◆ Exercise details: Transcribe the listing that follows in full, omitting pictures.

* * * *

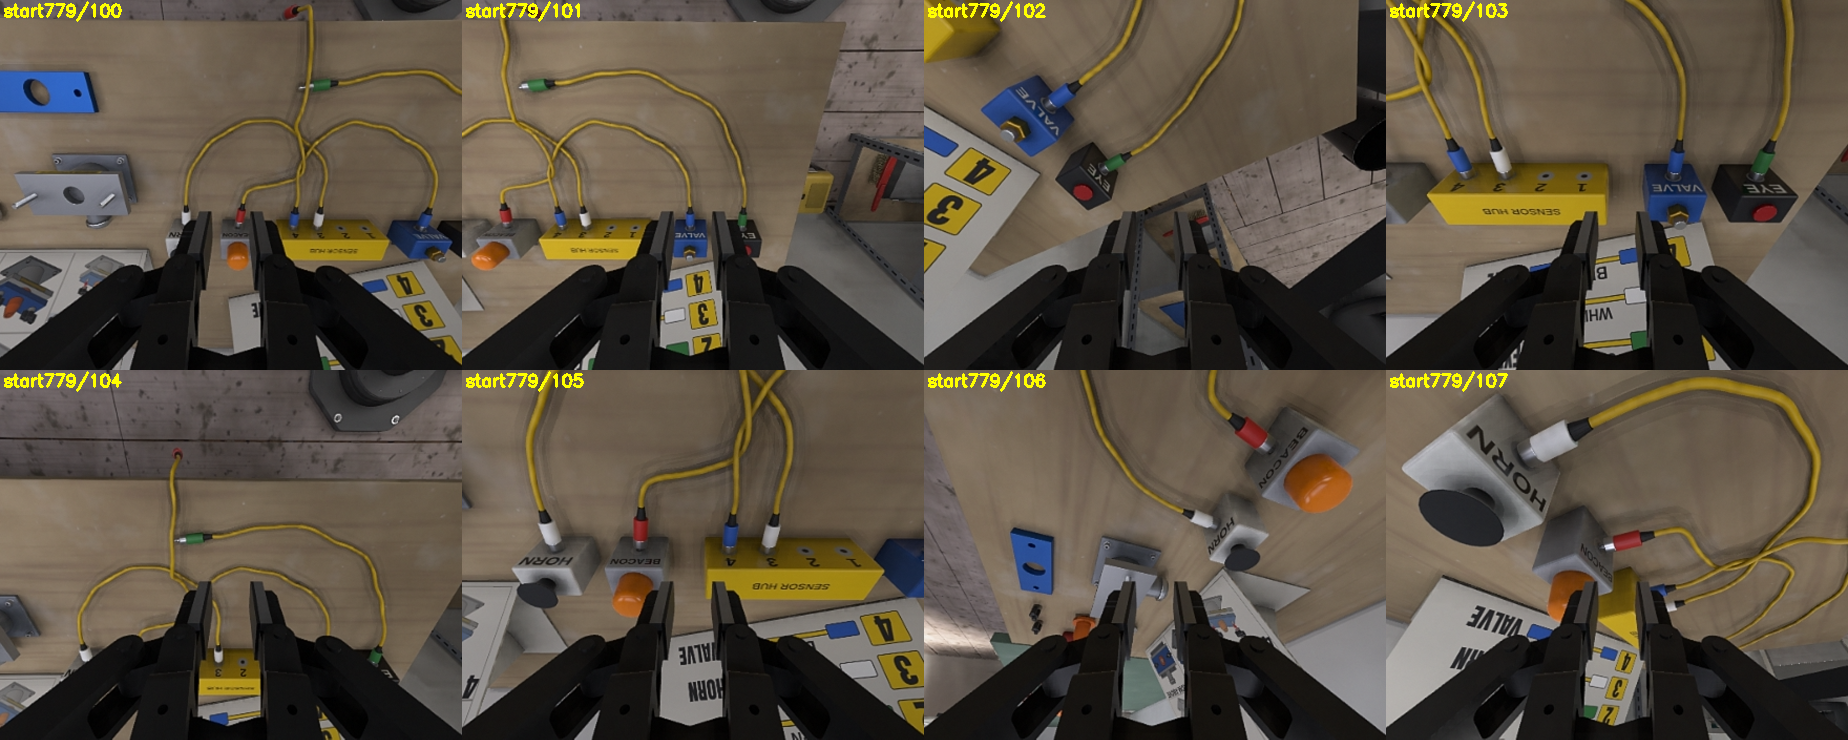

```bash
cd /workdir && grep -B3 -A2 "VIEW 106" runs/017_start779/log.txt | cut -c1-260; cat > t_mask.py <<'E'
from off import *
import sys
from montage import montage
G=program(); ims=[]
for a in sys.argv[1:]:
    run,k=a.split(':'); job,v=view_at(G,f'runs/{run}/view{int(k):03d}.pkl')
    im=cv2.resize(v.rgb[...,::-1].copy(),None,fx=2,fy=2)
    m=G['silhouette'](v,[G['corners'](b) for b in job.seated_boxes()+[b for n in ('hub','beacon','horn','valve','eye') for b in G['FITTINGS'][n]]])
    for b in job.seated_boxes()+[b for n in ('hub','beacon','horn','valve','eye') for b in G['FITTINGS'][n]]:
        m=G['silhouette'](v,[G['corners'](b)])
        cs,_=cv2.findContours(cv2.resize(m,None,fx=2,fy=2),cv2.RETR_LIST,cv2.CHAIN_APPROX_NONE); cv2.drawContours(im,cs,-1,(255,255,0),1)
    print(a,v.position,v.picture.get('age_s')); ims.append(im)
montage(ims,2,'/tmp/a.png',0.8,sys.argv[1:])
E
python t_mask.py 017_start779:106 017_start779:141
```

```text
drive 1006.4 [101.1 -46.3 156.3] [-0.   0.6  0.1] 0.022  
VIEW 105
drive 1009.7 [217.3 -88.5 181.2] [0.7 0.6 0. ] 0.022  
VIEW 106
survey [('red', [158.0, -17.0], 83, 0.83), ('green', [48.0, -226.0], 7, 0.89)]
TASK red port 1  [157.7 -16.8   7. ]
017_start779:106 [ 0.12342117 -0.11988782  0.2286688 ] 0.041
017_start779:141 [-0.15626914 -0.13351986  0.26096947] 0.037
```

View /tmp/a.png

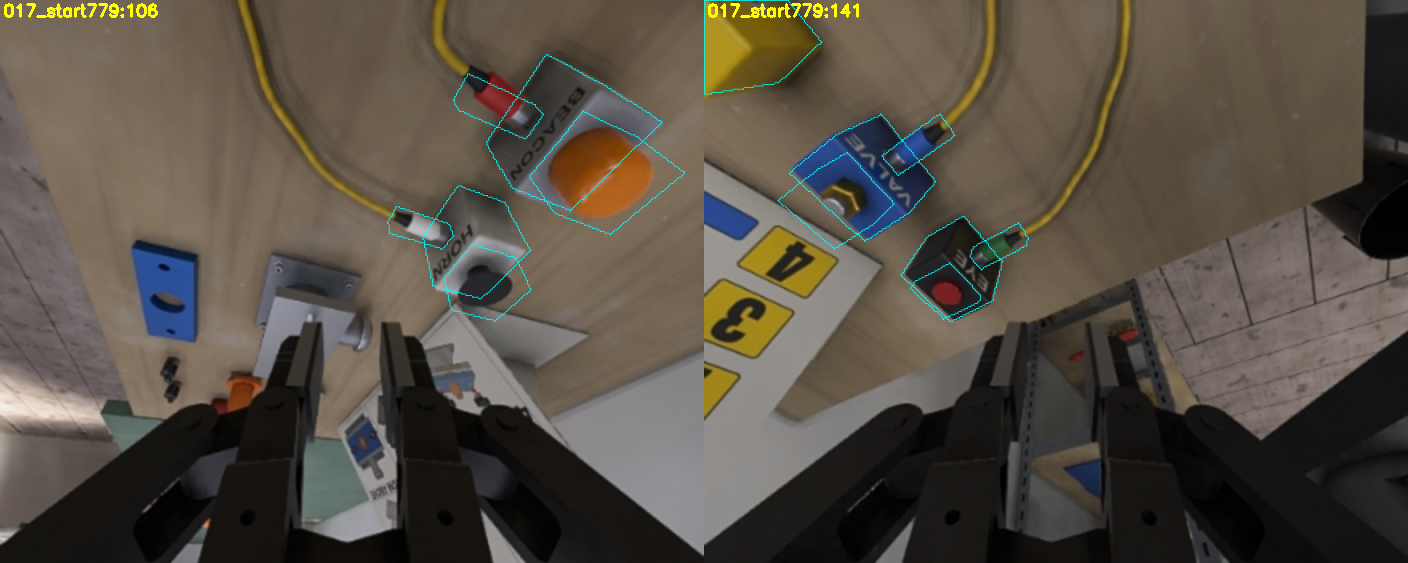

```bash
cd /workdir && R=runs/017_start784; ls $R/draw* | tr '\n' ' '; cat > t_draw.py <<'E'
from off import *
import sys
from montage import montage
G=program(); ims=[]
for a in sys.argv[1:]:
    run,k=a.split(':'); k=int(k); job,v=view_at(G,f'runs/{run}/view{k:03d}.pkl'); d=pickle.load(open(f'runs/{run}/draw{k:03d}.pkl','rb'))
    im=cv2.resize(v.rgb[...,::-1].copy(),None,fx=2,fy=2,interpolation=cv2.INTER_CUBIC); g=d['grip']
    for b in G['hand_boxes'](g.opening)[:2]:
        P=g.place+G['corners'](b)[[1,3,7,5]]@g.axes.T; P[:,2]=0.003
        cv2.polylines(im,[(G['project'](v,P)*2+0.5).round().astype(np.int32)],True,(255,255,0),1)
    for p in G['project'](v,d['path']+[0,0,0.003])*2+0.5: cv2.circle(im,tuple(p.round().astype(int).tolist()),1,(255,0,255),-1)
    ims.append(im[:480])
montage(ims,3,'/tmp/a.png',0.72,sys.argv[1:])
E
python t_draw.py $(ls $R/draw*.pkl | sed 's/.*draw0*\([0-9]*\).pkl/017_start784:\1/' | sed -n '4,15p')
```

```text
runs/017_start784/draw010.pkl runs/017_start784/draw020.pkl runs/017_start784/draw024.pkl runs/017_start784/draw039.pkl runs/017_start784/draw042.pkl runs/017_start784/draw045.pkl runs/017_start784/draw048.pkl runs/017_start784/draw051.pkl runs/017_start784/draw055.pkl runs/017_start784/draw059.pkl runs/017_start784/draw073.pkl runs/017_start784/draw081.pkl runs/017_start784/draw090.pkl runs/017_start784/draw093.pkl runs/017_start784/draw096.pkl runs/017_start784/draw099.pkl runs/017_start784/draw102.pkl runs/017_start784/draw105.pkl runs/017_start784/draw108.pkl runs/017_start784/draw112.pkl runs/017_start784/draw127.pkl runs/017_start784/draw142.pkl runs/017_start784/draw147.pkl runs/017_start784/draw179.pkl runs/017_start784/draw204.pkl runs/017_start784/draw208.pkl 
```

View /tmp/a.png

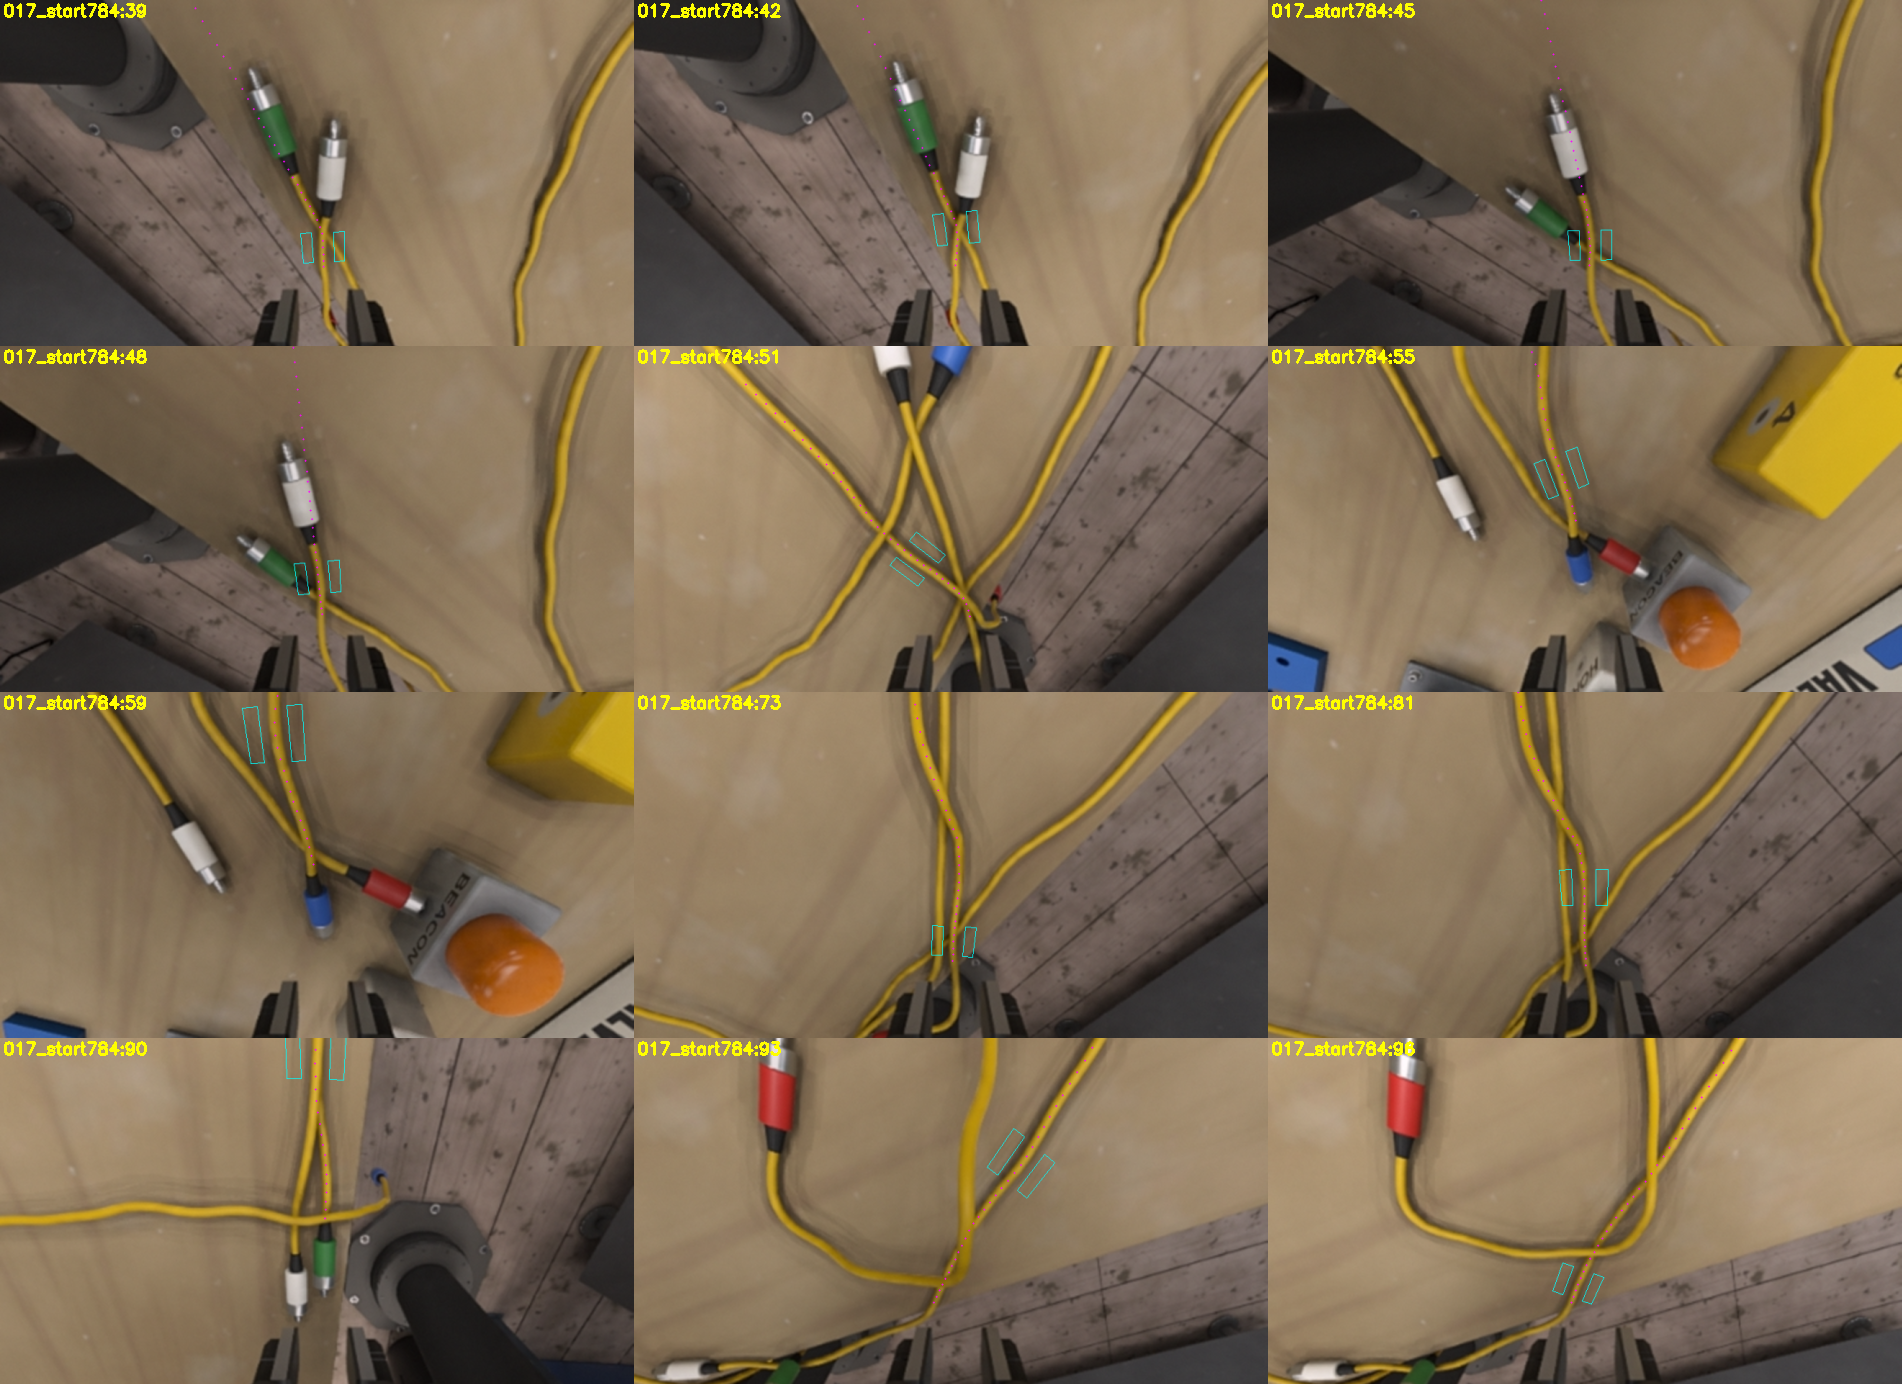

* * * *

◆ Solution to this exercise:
```bash
cd /workdir && grep -B3 -A2 "VIEW 106" runs/017_start779/log.txt | cut -c1-260; cat > t_mask.py <<'E'
from off import *
import sys
from montage import montage
G=program(); ims=[]
for a in sys.argv[1:]:
    run,k=a.split(':'); job,v=view_at(G,f'runs/{run}/view{int(k):03d}.pkl')
    im=cv2.resize(v.rgb[...,::-1].copy(),None,fx=2,fy=2)
    m=G['silhouette'](v,[G['corners'](b) for b in job.seated_boxes()+[b for n in ('hub','beacon','horn','valve','eye') for b in G['FITTINGS'][n]]])
    for b in job.seated_boxes()+[b for n in ('hub','beacon','horn','valve','eye') for b in G['FITTINGS'][n]]:
        m=G['silhouette'](v,[G['corners'](b)])
        cs,_=cv2.findContours(cv2.resize(m,None,fx=2,fy=2),cv2.RETR_LIST,cv2.CHAIN_APPROX_NONE); cv2.drawContours(im,cs,-1,(255,255,0),1)
    print(a,v.position,v.picture.get('age_s')); ims.append(im)
montage(ims,2,'/tmp/a.png',0.8,sys.argv[1:])
E
python t_mask.py 017_start779:106 017_start779:141
```

```text
drive 1006.4 [101.1 -46.3 156.3] [-0.   0.6  0.1] 0.022  
VIEW 105
drive 1009.7 [217.3 -88.5 181.2] [0.7 0.6 0. ] 0.022  
VIEW 106
survey [('red', [158.0, -17.0], 83, 0.83), ('green', [48.0, -226.0], 7, 0.89)]
TASK red port 1  [157.7 -16.8   7. ]
017_start779:106 [ 0.12342117 -0.11988782  0.2286688 ] 0.041
017_start779:141 [-0.15626914 -0.13351986  0.26096947] 0.037
```

View /tmp/a.png


```bash
cd /workdir && R=runs/017_start784; ls $R/draw* | tr '\n' ' '; cat > t_draw.py <<'E'
from off import *
import sys
from montage import montage
G=program(); ims=[]
for a in sys.argv[1:]:
    run,k=a.split(':'); k=int(k); job,v=view_at(G,f'runs/{run}/view{k:03d}.pkl'); d=pickle.load(open(f'runs/{run}/draw{k:03d}.pkl','rb'))
    im=cv2.resize(v.rgb[...,::-1].copy(),None,fx=2,fy=2,interpolation=cv2.INTER_CUBIC); g=d['grip']
    for b in G['hand_boxes'](g.opening)[:2]:
        P=g.place+G['corners'](b)[[1,3,7,5]]@g.axes.T; P[:,2]=0.003
        cv2.polylines(im,[(G['project'](v,P)*2+0.5).round().astype(np.int32)],True,(255,255,0),1)
    for p in G['project'](v,d['path']+[0,0,0.003])*2+0.5: cv2.circle(im,tuple(p.round().astype(int).tolist()),1,(255,0,255),-1)
    ims.append(im[:480])
montage(ims,3,'/tmp/a.png',0.72,sys.argv[1:])
E
python t_draw.py $(ls $R/draw*.pkl | sed 's/.*draw0*\([0-9]*\).pkl/017_start784:\1/' | sed -n '4,15p')
```

```text
runs/017_start784/draw010.pkl runs/017_start784/draw020.pkl runs/017_start784/draw024.pkl runs/017_start784/draw039.pkl runs/017_start784/draw042.pkl runs/017_start784/draw045.pkl runs/017_start784/draw048.pkl runs/017_start784/draw051.pkl runs/017_start784/draw055.pkl runs/017_start784/draw059.pkl runs/017_start784/draw073.pkl runs/017_start784/draw081.pkl runs/017_start784/draw090.pkl runs/017_start784/draw093.pkl runs/017_start784/draw096.pkl runs/017_start784/draw099.pkl runs/017_start784/draw102.pkl runs/017_start784/draw105.pkl runs/017_start784/draw108.pkl runs/017_start784/draw112.pkl runs/017_start784/draw127.pkl runs/017_start784/draw142.pkl runs/017_start784/draw147.pkl runs/017_start784/draw179.pkl runs/017_start784/draw204.pkl runs/017_start784/draw208.pkl 
```

View /tmp/a.png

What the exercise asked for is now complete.